Sudan has faced several concurrent health emergencies and outbreaks in the past few years including dengue fever, chikungunya, rift valley fever, diphtheria, measles and circulating vaccine-derived polioviruses. Sudan organized the Joint External Evaluation (JEE) in 2016, and gaps identified by the JEE were translated in to the Sudan National Action Plan for health security (NAPHS). As part of the monitoring framework of International Health Regulations (2005), Sudan successfully conducted reviews for several declared public health events including Rift Valley fever, cholera and COVID-19. Several international actors (Italian Corporation, EU, Germany and Norway) are supporting Sudan to improve core capacities required by the IHR (2005) but still the NAPHS is highly underfunded.

WHO team checking water quality in a village in Darfur.
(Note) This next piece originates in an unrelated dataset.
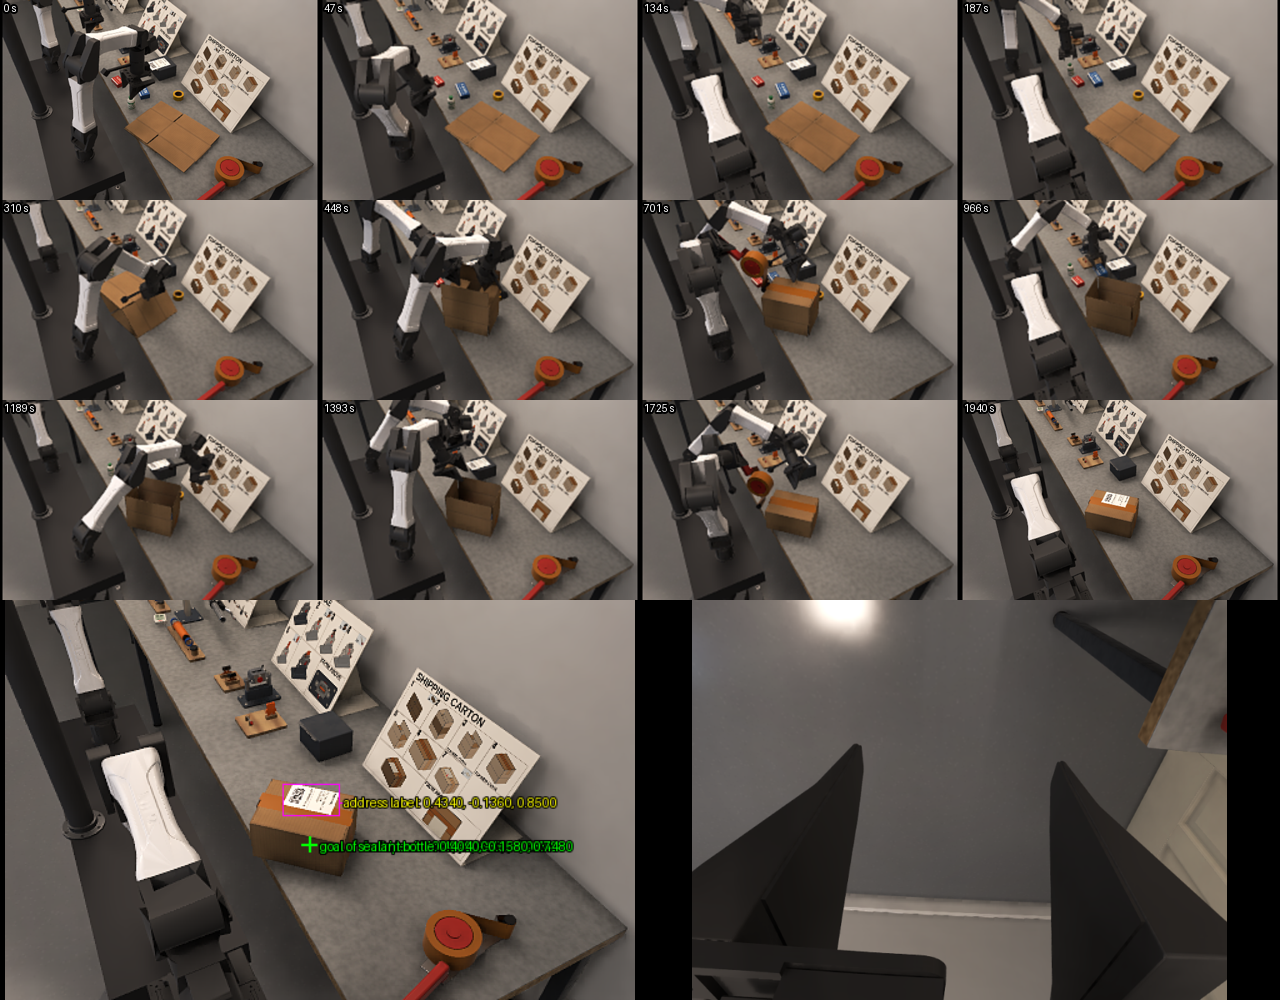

March 2018.

©WHO/El Monshawe

Health equity is fundamental for UHC

 

The experience of community engagement in Sudan shows how empowering communities helps them to identify and prioritize their health needs and the issues that make it harder for people to live healthy lives and obtain the health care they need. Community dialogues provide the space and opportunity for communities to speak up, take responsibility for their health, to hold local health authorities and teams accountable, and to act as an early warning system in times of crisis.